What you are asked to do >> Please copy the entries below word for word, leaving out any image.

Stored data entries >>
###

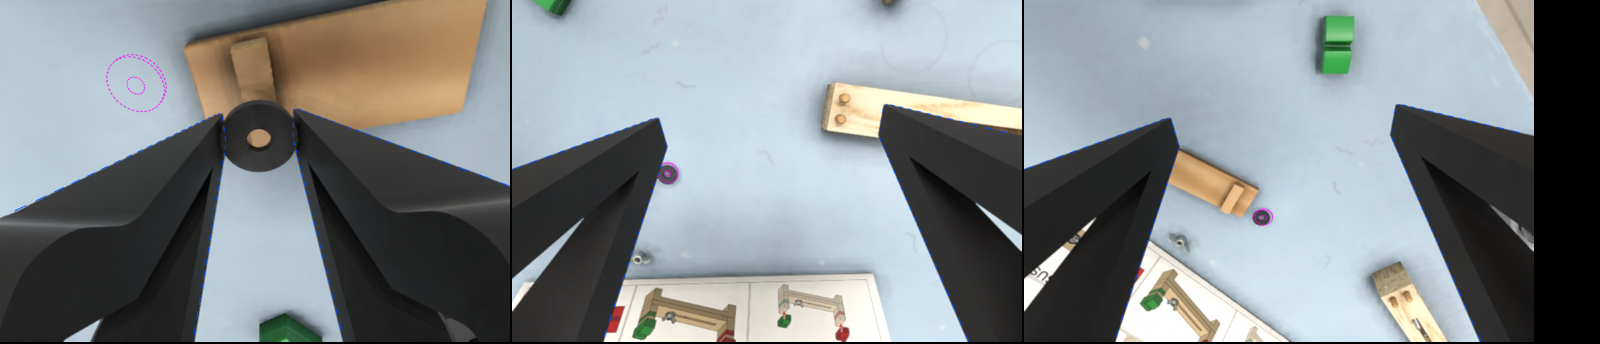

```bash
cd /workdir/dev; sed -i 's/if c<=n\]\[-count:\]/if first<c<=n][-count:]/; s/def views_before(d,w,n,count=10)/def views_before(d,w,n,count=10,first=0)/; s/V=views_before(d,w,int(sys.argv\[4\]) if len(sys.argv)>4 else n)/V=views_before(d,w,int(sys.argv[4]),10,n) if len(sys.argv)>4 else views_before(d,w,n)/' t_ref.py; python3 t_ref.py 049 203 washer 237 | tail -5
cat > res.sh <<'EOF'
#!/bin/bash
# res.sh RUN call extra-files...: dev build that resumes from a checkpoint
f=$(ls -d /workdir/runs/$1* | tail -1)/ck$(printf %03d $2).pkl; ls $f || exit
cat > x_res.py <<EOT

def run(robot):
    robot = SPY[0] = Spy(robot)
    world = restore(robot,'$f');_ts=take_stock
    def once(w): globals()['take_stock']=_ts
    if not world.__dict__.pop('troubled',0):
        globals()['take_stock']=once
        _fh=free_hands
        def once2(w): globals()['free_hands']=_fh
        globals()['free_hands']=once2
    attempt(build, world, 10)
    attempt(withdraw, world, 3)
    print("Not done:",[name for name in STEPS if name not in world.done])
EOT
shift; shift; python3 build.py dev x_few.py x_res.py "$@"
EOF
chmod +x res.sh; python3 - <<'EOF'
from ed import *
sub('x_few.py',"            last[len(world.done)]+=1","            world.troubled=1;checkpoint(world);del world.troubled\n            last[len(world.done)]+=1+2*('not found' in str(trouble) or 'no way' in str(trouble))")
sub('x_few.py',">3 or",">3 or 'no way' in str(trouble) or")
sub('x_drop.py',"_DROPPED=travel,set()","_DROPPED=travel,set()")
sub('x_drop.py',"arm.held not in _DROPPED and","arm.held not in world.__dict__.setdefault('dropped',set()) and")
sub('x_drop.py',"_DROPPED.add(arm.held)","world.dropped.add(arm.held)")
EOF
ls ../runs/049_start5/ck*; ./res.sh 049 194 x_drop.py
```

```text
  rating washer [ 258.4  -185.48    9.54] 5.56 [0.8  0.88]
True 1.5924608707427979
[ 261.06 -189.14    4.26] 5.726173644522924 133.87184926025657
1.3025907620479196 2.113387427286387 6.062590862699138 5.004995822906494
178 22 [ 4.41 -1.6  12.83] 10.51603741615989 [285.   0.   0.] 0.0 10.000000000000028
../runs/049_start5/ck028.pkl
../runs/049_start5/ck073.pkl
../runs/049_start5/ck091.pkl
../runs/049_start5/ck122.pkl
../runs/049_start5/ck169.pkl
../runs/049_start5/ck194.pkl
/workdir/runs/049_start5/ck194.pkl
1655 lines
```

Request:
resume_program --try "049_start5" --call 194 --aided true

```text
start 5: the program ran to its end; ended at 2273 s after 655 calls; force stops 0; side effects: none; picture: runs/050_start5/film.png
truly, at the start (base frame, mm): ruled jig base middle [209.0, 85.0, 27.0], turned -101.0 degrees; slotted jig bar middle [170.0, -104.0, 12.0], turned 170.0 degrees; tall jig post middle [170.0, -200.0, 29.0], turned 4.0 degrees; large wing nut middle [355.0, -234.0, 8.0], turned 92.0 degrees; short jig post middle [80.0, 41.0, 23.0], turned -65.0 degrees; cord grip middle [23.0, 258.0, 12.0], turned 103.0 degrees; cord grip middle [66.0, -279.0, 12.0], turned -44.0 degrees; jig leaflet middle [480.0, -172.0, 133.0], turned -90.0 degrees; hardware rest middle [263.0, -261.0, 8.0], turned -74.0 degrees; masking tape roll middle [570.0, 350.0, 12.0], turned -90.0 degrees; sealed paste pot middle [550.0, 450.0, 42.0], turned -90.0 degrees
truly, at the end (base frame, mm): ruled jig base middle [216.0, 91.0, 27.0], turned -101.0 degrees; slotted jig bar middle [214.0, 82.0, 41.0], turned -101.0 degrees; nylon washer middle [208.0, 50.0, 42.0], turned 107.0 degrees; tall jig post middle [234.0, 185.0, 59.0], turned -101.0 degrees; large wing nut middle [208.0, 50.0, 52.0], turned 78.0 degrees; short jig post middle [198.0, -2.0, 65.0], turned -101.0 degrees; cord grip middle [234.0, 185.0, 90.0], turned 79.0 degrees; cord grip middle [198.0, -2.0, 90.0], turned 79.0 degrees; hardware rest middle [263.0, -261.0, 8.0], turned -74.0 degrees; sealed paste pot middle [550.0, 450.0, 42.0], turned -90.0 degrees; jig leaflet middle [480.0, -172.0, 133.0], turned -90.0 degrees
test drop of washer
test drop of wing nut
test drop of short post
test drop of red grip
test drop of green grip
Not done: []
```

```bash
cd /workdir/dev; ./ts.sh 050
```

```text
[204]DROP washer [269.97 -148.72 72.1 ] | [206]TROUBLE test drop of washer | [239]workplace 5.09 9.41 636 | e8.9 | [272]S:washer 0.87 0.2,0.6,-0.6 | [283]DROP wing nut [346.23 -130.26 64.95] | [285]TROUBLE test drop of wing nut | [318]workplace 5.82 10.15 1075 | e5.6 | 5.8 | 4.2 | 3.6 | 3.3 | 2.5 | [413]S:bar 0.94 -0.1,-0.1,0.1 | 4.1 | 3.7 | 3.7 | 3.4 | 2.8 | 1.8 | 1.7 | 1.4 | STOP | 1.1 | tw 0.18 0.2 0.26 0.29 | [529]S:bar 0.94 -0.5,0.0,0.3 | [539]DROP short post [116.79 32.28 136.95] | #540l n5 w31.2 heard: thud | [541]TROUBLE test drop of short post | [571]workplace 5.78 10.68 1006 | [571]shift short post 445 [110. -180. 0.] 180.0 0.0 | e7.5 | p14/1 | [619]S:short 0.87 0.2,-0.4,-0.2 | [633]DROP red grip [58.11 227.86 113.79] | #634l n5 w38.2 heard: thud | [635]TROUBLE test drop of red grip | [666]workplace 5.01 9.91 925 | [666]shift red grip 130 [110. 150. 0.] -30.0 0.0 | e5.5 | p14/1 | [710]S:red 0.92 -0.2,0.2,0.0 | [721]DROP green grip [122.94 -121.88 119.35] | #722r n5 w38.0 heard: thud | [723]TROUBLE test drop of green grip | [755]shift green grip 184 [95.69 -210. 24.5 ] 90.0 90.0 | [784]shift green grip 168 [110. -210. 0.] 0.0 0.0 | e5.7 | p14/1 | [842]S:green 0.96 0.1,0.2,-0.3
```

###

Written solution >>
```bash
cd /workdir/dev; sed -i 's/if c<=n\]\[-count:\]/if first<c<=n][-count:]/; s/def views_before(d,w,n,count=10)/def views_before(d,w,n,count=10,first=0)/; s/V=views_before(d,w,int(sys.argv\[4\]) if len(sys.argv)>4 else n)/V=views_before(d,w,int(sys.argv[4]),10,n) if len(sys.argv)>4 else views_before(d,w,n)/' t_ref.py; python3 t_ref.py 049 203 washer 237 | tail -5
cat > res.sh <<'EOF'
#!/bin/bash
# res.sh RUN call extra-files...: dev build that resumes from a checkpoint
f=$(ls -d /workdir/runs/$1* | tail -1)/ck$(printf %03d $2).pkl; ls $f || exit
cat > x_res.py <<EOT

def run(robot):
    robot = SPY[0] = Spy(robot)
    world = restore(robot,'$f');_ts=take_stock
    def once(w): globals()['take_stock']=_ts
    if not world.__dict__.pop('troubled',0):
        globals()['take_stock']=once
        _fh=free_hands
        def once2(w): globals()['free_hands']=_fh
        globals()['free_hands']=once2
    attempt(build, world, 10)
    attempt(withdraw, world, 3)
    print("Not done:",[name for name in STEPS if name not in world.done])
EOT
shift; shift; python3 build.py dev x_few.py x_res.py "$@"
EOF
chmod +x res.sh; python3 - <<'EOF'
from ed import *
sub('x_few.py',"            last[len(world.done)]+=1","            world.troubled=1;checkpoint(world);del world.troubled\n            last[len(world.done)]+=1+2*('not found' in str(trouble) or 'no way' in str(trouble))")
sub('x_few.py',">3 or",">3 or 'no way' in str(trouble) or")
sub('x_drop.py',"_DROPPED=travel,set()","_DROPPED=travel,set()")
sub('x_drop.py',"arm.held not in _DROPPED and","arm.held not in world.__dict__.setdefault('dropped',set()) and")
sub('x_drop.py',"_DROPPED.add(arm.held)","world.dropped.add(arm.held)")
EOF
ls ../runs/049_start5/ck*; ./res.sh 049 194 x_drop.py
```

```text
  rating washer [ 258.4  -185.48    9.54] 5.56 [0.8  0.88]
True 1.5924608707427979
[ 261.06 -189.14    4.26] 5.726173644522924 133.87184926025657
1.3025907620479196 2.113387427286387 6.062590862699138 5.004995822906494
178 22 [ 4.41 -1.6  12.83] 10.51603741615989 [285.   0.   0.] 0.0 10.000000000000028
../runs/049_start5/ck028.pkl
../runs/049_start5/ck073.pkl
../runs/049_start5/ck091.pkl
../runs/049_start5/ck122.pkl
../runs/049_start5/ck169.pkl
../runs/049_start5/ck194.pkl
/workdir/runs/049_start5/ck194.pkl
1655 lines
```

Request:
resume_program --try "049_start5" --call 194 --aided true

```text
start 5: the program ran to its end; ended at 2273 s after 655 calls; force stops 0; side effects: none; picture: runs/050_start5/film.png
truly, at the start (base frame, mm): ruled jig base middle [209.0, 85.0, 27.0], turned -101.0 degrees; slotted jig bar middle [170.0, -104.0, 12.0], turned 170.0 degrees; tall jig post middle [170.0, -200.0, 29.0], turned 4.0 degrees; large wing nut middle [355.0, -234.0, 8.0], turned 92.0 degrees; short jig post middle [80.0, 41.0, 23.0], turned -65.0 degrees; cord grip middle [23.0, 258.0, 12.0], turned 103.0 degrees; cord grip middle [66.0, -279.0, 12.0], turned -44.0 degrees; jig leaflet middle [480.0, -172.0, 133.0], turned -90.0 degrees; hardware rest middle [263.0, -261.0, 8.0], turned -74.0 degrees; masking tape roll middle [570.0, 350.0, 12.0], turned -90.0 degrees; sealed paste pot middle [550.0, 450.0, 42.0], turned -90.0 degrees
truly, at the end (base frame, mm): ruled jig base middle [216.0, 91.0, 27.0], turned -101.0 degrees; slotted jig bar middle [214.0, 82.0, 41.0], turned -101.0 degrees; nylon washer middle [208.0, 50.0, 42.0], turned 107.0 degrees; tall jig post middle [234.0, 185.0, 59.0], turned -101.0 degrees; large wing nut middle [208.0, 50.0, 52.0], turned 78.0 degrees; short jig post middle [198.0, -2.0, 65.0], turned -101.0 degrees; cord grip middle [234.0, 185.0, 90.0], turned 79.0 degrees; cord grip middle [198.0, -2.0, 90.0], turned 79.0 degrees; hardware rest middle [263.0, -261.0, 8.0], turned -74.0 degrees; sealed paste pot middle [550.0, 450.0, 42.0], turned -90.0 degrees; jig leaflet middle [480.0, -172.0, 133.0], turned -90.0 degrees
test drop of washer
test drop of wing nut
test drop of short post
test drop of red grip
test drop of green grip
Not done: []
```

```bash
cd /workdir/dev; ./ts.sh 050
```

```text
[204]DROP washer [269.97 -148.72 72.1 ] | [206]TROUBLE test drop of washer | [239]workplace 5.09 9.41 636 | e8.9 | [272]S:washer 0.87 0.2,0.6,-0.6 | [283]DROP wing nut [346.23 -130.26 64.95] | [285]TROUBLE test drop of wing nut | [318]workplace 5.82 10.15 1075 | e5.6 | 5.8 | 4.2 | 3.6 | 3.3 | 2.5 | [413]S:bar 0.94 -0.1,-0.1,0.1 | 4.1 | 3.7 | 3.7 | 3.4 | 2.8 | 1.8 | 1.7 | 1.4 | STOP | 1.1 | tw 0.18 0.2 0.26 0.29 | [529]S:bar 0.94 -0.5,0.0,0.3 | [539]DROP short post [116.79 32.28 136.95] | #540l n5 w31.2 heard: thud | [541]TROUBLE test drop of short post | [571]workplace 5.78 10.68 1006 | [571]shift short post 445 [110. -180. 0.] 180.0 0.0 | e7.5 | p14/1 | [619]S:short 0.87 0.2,-0.4,-0.2 | [633]DROP red grip [58.11 227.86 113.79] | #634l n5 w38.2 heard: thud | [635]TROUBLE test drop of red grip | [666]workplace 5.01 9.91 925 | [666]shift red grip 130 [110. 150. 0.] -30.0 0.0 | e5.5 | p14/1 | [710]S:red 0.92 -0.2,0.2,0.0 | [721]DROP green grip [122.94 -121.88 119.35] | #722r n5 w38.0 heard: thud | [723]TROUBLE test drop of green grip | [755]shift green grip 184 [95.69 -210. 24.5 ] 90.0 90.0 | [784]shift green grip 168 [110. -210. 0.] 0.0 0.0 | e5.7 | p14/1 | [842]S:green 0.96 0.1,0.2,-0.3
```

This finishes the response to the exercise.